I went to the Bar that Shall Not Be Named last night after work in order to down a couple of Miller Lite drafts and promptly fall into my bed. It's tricky, though, going to the Bar that Shall Not Be Named by myself, namely because I tend to attract lonely, well-meaning old-timers.
I had a beer all on my own, in blissful silence, and then a well-dressed, silver-haired man carrying a glass of Chardonnay stepped into the bar from the patio, stumbling, drunk, into the doorjamb as he crossed the threshold.
I immediately said to myself, "This is going to be my drinking buddy for the night." And, sure enough, he sat down right next to me, and before I knew it, we were deep into a discussion about 20th-century novelists. I like to think that under my neuroses, there's something calm about me that makes older men gravitate to barstools near me. Or, you know, maybe they just aren't that picky and are attracted to my shiny blond hair. But I prefer the former explanation.

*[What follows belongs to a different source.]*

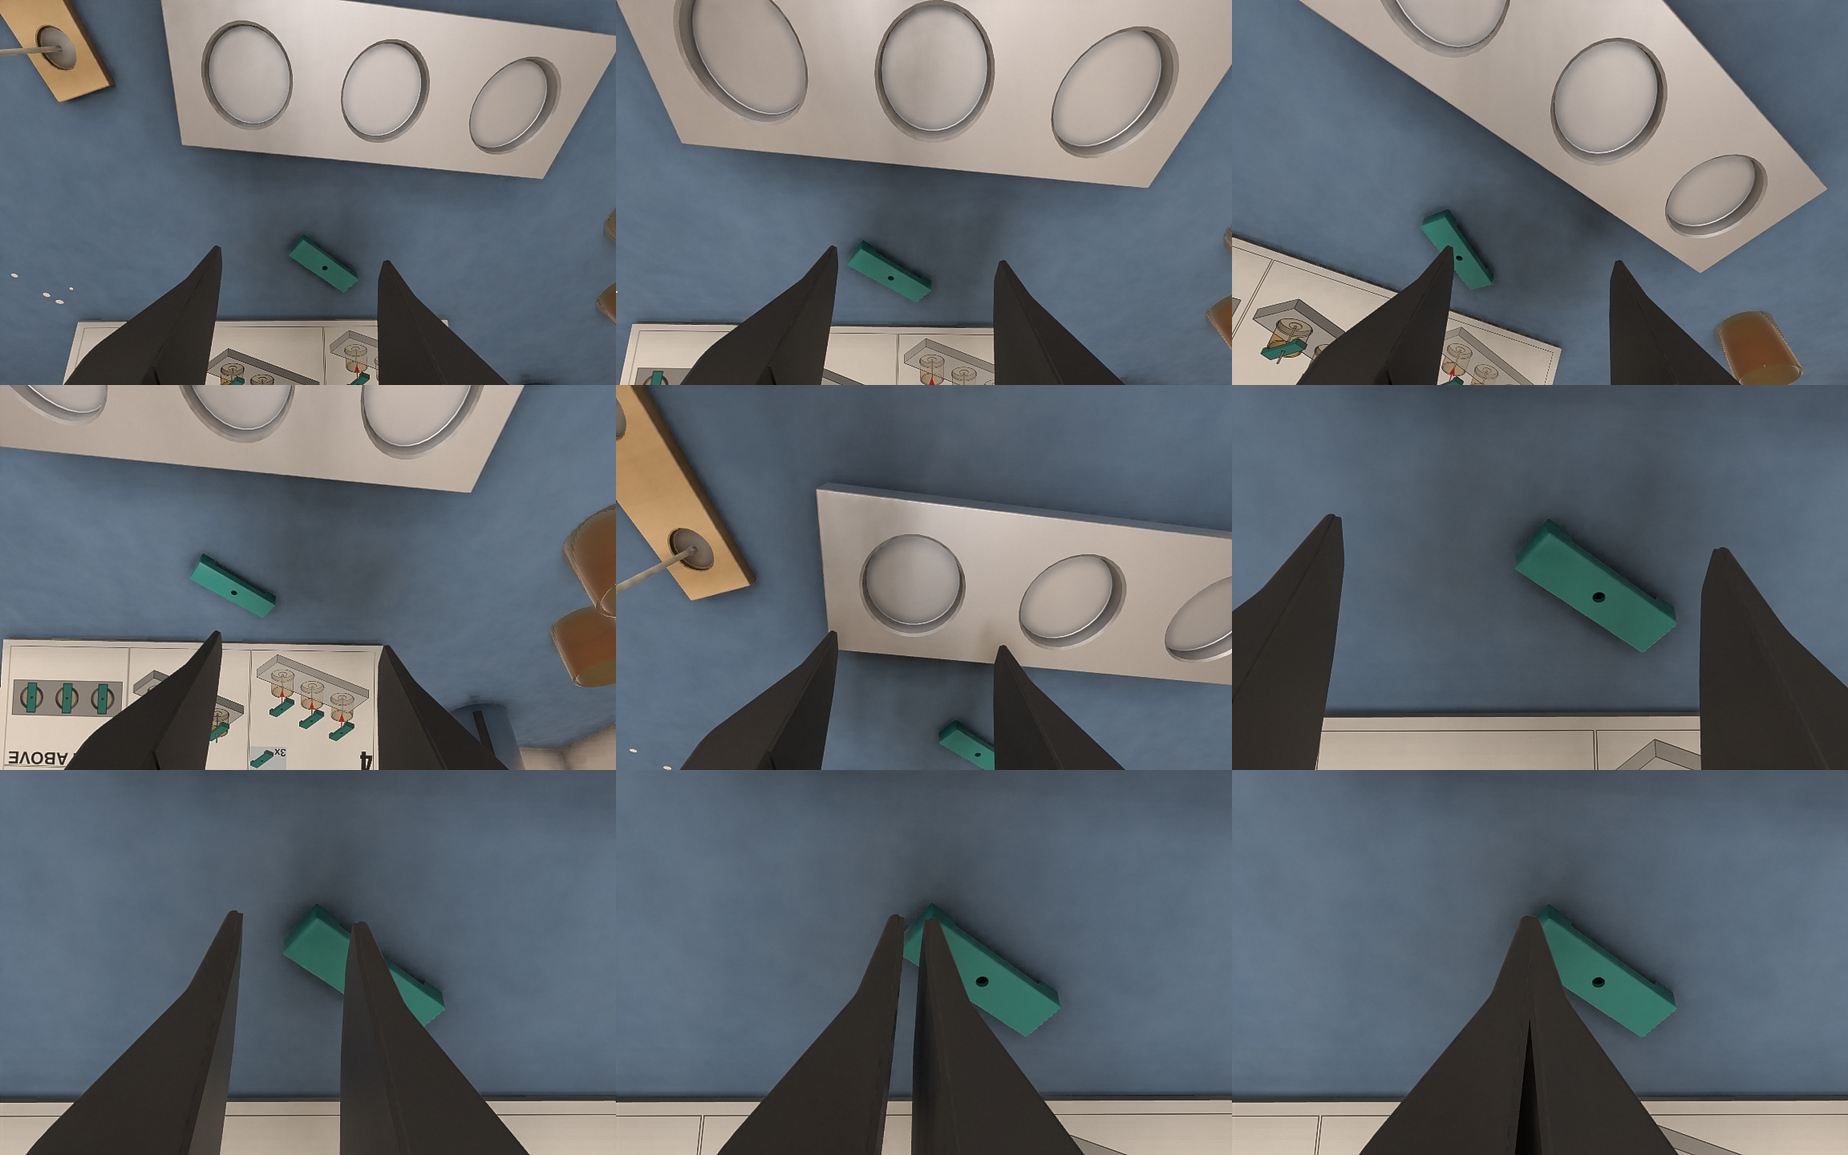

His name was Tom. He said he was 55, but I would have pegged him for 62. It felt very
Mad Men, our smooth cameraderie and talk about work and careers and goals. (If this were the show, and not a dive bar in Midtown, I would have been Joan, easy.) Our conversation veered toward relationships, because all conversations had at a bar past 11 p.m. veer toward relationships. He filed for divorce from his wife after 29 years together, he said. They had a happy 11 years, and then they had kids. Eighteen years later, they looked at each other and said, "Who the hell are you?" (His words.)
Maybe I looked like a deer in headlights, frightened of this thing that could easily happen to any couple, or maybe I just nodded at him to go on, but this is the next thing he said to me: "Here's my advice for keeping a marriage together: Have sex all the time. Fuck the kids." It was a poor choice of words on his part, but I got the point. He continued. "Not just sex, but movies, walks. You forget those things when you're raising kids."
We talked more, but that was the salient part of the conversation: the urgency he felt in telling me -- telling anyone -- how to avoid what had happened to him.
He then told me about his German girlfriend, 15 years his junior. He told me he buys her things -- jewelry, clothes, dinners, whatever she wants. I was suspicious of that -- his watch didn't look expensive enough. But he said the one thing she won't do is have sex in their car, in the parking garage, after he buys her jewelry. Should I have been offended? Maybe. But I got the sense that this genuinely bothered him. And, after all, it was sort of a quid pro quo: I buy you a $12,000 necklace, and you give me...what? So I took him seriously. Maybe I shouldn't have. But here's what I told him:
If you want a woman to do something for you, make her think she's working for it. Over dinner, tell her, "There's something I've been wanting to do and -- no, I'm sorry. I can't tell you." She'll then try and pry it out of you. Resist as long as possible. Use the bread basket as distraction. Refuse to tell her, and act embarrassed if she presses. Then, finally, after a good half-hour, hour, or half-day, relent. After you tell her your fantasy, say, "And the strange part is, I've only thought about doing this with you. The thought didn't cross my mind until we were together." Sold. Close the deal. She's yours. Aaaaand you're welcome.
Tom paid for all of my drinks, even the ones I had had before he got there; he also made a drunken yet valiant attempt to pick up the cute 23-year-old British bartender for me (no thanks, Tom -- been there and done that at the Bar that Shall Not Be Named); and then, before I left, he slurred, "So, do you want to fuck?" Again, I know that most women would have been offended. Maybe I should have been. But part of me knew that for this guy, it was most likely something he felt he should do -- something old-school that's required of you when you buy dames drinks. I declined. Of course I did. He knew I would, and he seemed relieved when I laughed and said no. We hugged goodbye.
After I left, I thought, "This is what bars can be in New York. Two strangers from opposite ends of the social/financial spectrum, sharing drinks and good -- if not slightly racy -- conversation instead of sitting in their apartments alone."